Aku hanya menganggukkan kepalaku, apa yang dikatakan bapak benar, aku harus punya prinsip dan mempertahankan prinsip itu. bagiku pribadi hal seperti itu tidak penting, masih banyak hal yang harus ku pikirkan untukku saat ini, kebutuhan ku masih banyak, dan ada saatnya nanti aku bersenang-senang seperti itu, dengan hal positif dan tidak terlalu ria hanya semata-mata memuaskan nafsu duniawi.
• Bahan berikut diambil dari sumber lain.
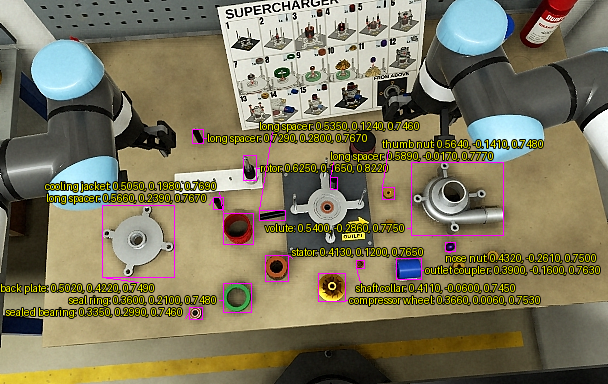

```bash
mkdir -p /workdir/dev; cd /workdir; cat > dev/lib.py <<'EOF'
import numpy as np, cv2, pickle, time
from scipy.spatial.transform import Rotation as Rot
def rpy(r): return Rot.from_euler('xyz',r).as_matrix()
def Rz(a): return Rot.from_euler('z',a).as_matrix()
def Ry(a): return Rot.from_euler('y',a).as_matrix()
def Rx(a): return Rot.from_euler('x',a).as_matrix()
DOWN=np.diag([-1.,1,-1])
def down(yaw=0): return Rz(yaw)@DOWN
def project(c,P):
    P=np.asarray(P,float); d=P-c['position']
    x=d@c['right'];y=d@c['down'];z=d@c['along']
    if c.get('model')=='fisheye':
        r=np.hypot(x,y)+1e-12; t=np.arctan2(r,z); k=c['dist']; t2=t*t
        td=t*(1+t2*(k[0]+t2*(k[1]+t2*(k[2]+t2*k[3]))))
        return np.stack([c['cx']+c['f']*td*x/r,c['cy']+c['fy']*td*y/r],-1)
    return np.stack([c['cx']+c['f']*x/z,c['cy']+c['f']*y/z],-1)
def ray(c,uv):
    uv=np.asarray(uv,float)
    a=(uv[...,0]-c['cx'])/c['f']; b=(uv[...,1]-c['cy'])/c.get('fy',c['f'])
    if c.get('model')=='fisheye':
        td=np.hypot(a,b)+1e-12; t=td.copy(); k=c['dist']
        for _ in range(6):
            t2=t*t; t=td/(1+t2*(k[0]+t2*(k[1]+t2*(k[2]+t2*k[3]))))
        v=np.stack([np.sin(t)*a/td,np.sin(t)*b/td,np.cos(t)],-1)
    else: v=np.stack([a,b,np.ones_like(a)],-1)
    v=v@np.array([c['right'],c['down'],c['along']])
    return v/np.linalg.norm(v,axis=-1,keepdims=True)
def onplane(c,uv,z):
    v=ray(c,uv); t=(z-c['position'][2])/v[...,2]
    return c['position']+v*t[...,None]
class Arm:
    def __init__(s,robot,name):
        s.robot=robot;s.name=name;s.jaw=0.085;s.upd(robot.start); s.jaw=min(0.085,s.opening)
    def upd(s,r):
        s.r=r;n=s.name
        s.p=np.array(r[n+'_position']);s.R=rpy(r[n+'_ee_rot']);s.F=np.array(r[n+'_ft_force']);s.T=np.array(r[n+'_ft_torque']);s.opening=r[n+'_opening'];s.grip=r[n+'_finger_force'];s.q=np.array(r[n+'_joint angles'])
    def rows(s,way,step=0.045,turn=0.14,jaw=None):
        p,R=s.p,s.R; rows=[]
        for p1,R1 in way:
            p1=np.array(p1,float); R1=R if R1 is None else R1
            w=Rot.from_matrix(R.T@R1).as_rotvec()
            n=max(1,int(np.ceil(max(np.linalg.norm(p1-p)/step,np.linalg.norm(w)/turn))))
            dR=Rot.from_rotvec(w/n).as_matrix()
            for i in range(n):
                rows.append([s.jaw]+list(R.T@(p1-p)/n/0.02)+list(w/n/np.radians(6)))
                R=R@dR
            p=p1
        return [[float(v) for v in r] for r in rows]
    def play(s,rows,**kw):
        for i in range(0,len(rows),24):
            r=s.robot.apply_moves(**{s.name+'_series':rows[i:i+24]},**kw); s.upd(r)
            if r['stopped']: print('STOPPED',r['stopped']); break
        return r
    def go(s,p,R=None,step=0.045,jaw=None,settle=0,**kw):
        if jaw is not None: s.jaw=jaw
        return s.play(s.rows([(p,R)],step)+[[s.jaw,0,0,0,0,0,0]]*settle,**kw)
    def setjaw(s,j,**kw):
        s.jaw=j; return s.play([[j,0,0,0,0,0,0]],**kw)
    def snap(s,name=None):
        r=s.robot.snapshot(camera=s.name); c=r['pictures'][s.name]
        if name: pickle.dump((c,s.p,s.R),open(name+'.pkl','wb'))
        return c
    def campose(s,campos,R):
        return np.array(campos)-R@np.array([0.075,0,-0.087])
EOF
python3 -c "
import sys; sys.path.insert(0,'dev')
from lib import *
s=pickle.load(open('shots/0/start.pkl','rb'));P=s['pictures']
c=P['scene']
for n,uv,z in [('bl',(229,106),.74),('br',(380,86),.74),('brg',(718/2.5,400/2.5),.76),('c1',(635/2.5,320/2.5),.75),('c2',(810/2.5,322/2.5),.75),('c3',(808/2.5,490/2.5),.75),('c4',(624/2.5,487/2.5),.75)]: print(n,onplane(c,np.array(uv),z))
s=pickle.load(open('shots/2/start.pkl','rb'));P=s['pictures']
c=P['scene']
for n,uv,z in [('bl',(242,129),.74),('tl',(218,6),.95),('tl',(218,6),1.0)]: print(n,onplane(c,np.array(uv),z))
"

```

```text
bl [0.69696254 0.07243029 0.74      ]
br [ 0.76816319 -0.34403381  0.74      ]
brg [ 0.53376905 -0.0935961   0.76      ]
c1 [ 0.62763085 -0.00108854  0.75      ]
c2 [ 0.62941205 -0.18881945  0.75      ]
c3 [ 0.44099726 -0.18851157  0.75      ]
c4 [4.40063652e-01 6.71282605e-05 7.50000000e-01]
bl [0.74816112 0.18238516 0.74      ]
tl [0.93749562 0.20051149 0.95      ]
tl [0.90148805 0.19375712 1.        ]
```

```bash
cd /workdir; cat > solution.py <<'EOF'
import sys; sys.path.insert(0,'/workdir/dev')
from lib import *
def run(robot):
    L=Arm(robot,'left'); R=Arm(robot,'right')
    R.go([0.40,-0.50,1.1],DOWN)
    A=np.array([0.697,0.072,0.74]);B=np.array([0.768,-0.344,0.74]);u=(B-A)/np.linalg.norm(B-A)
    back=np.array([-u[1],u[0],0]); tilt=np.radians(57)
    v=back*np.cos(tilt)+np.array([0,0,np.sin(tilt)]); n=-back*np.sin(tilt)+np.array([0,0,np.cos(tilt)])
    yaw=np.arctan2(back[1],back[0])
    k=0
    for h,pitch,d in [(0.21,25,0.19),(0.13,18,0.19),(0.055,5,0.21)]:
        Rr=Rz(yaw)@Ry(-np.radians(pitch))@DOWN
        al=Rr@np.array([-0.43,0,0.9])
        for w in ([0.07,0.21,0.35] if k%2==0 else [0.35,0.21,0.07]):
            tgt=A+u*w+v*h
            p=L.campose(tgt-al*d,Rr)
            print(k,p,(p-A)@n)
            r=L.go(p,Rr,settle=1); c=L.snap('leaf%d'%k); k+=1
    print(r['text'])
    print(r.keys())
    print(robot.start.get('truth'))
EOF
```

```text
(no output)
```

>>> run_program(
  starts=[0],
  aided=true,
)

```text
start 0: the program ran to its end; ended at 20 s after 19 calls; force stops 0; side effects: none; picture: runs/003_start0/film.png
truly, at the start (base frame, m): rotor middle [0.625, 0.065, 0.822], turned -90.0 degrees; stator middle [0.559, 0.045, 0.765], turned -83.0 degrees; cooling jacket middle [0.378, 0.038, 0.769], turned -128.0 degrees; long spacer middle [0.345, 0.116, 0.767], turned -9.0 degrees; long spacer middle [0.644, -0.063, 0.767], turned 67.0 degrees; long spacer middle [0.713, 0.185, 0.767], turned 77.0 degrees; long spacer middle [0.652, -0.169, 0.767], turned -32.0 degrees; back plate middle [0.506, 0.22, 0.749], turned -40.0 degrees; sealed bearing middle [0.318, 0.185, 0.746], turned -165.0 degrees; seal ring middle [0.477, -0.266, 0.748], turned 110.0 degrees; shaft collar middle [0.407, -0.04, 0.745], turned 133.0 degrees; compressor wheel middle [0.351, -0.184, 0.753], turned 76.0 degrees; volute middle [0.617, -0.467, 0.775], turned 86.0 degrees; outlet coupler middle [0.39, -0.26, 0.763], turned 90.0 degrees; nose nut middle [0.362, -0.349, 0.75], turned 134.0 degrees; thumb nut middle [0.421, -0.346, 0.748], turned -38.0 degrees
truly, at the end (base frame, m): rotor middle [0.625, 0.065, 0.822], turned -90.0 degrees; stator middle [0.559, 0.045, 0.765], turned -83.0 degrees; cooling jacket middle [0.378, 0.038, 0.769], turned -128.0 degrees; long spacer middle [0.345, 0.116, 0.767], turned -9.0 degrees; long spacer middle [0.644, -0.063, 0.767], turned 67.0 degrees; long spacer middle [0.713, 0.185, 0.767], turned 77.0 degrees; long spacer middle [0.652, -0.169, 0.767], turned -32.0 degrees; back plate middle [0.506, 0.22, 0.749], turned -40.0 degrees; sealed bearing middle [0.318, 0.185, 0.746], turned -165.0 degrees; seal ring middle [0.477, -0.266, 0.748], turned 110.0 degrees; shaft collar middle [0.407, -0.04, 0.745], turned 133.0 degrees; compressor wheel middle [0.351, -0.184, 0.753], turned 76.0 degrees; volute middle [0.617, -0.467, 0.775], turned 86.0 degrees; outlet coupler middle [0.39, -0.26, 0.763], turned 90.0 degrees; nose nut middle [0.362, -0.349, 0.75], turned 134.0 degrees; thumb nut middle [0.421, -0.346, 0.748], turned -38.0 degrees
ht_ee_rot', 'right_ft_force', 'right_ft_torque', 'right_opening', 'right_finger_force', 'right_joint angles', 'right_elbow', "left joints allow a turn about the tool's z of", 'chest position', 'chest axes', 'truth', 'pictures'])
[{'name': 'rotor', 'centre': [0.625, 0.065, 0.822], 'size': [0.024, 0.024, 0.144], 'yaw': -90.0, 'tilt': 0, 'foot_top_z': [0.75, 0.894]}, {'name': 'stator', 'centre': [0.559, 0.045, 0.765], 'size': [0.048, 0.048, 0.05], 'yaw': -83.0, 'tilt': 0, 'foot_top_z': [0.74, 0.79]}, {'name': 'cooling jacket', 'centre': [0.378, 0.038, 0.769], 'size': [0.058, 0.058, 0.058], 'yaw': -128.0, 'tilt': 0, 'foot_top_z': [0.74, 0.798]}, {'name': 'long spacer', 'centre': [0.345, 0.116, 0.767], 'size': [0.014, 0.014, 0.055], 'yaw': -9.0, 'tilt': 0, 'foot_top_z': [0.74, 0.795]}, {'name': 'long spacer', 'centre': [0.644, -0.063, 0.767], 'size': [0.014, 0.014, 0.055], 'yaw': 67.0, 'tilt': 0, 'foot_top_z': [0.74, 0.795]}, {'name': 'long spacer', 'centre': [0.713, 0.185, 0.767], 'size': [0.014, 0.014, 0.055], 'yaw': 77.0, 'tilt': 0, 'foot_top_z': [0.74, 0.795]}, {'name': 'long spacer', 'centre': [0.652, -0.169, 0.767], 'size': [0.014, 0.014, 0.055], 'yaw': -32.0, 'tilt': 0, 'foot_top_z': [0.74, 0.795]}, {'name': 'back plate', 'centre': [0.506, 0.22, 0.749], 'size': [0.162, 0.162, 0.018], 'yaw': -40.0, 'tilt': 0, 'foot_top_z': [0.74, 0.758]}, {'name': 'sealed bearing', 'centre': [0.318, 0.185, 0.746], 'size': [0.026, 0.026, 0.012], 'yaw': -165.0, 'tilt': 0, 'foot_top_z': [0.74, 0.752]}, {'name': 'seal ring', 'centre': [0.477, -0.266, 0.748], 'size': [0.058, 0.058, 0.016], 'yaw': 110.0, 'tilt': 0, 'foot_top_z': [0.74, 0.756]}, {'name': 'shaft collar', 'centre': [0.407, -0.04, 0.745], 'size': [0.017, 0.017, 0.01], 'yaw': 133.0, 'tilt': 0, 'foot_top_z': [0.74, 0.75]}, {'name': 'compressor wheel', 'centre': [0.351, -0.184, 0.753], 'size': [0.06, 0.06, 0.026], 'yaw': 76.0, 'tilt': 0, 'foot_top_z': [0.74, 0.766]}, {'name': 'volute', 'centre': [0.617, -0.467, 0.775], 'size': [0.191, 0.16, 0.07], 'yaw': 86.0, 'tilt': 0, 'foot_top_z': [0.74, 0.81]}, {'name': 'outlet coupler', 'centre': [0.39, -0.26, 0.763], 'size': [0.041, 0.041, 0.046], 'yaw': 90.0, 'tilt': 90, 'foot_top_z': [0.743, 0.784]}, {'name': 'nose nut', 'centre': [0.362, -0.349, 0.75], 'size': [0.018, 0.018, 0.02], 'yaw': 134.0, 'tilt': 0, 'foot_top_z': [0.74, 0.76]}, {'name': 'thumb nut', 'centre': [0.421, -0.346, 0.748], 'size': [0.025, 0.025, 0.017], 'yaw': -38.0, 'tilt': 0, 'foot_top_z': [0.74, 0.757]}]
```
Cita-citaku masih panjang, masih banyak yang ingin ku raih, dan aku harus mulai bisa me-manage kehidupanku sendiri.

Insyallah pak, aku tidak akan menjadi generasi muda seperti kebanyakan anak muda jaman sekarang, mungkin memang belum terlalu sempurna, masih banyak yang kurang dari diriku, tapi aku selalu mikir panjang dan gak mau sia-siain hidup aku dengan hal seperti itu, dan aku juga mau bapak dan ibu bangga”

Bapak hanya mengangguk, mungkin setuju dengan kata-kataku “Bapak selalu dukung apapun cita-cita anak bapak, yakin doa bapak dan ibu selalu menyertaimu Nik, lakukan terus hal-hal positif, bersenang-senang boleh aja, tapi ingat siapa kamu, jangan terlalu lalai dengan dunia. Dan satu hal, kamu juga harus dan butuh liburan lah, jangan dirumah terus, jalan sama temen-temen kamu, sesekali tidak terlalu menjadi masalah”

“Iya pak, ada saatnya nanti, lagian belum ada temen yang ngajak jalan” jawabku, bapak kembali menyeruput teh nya.

Inilah yang membuatku sangat senang dan nyaman mengobrol dengan bapak, walaupun terlihat dingin dan cuek, tapi penegasan-penegasan yang selalu bapak beri padaku itu yang membuatku nyaman ketika sharing dengannya, bapak selalu memberikan nasehat-nasehatnya padaku dan mendukung setiap apapun yang kulakukan.

***

 

Insan

 

Ketika aku sedang asik memutar-mutar siaran tv diruang tengah, nenek duduk disebelahku dan menyapaku.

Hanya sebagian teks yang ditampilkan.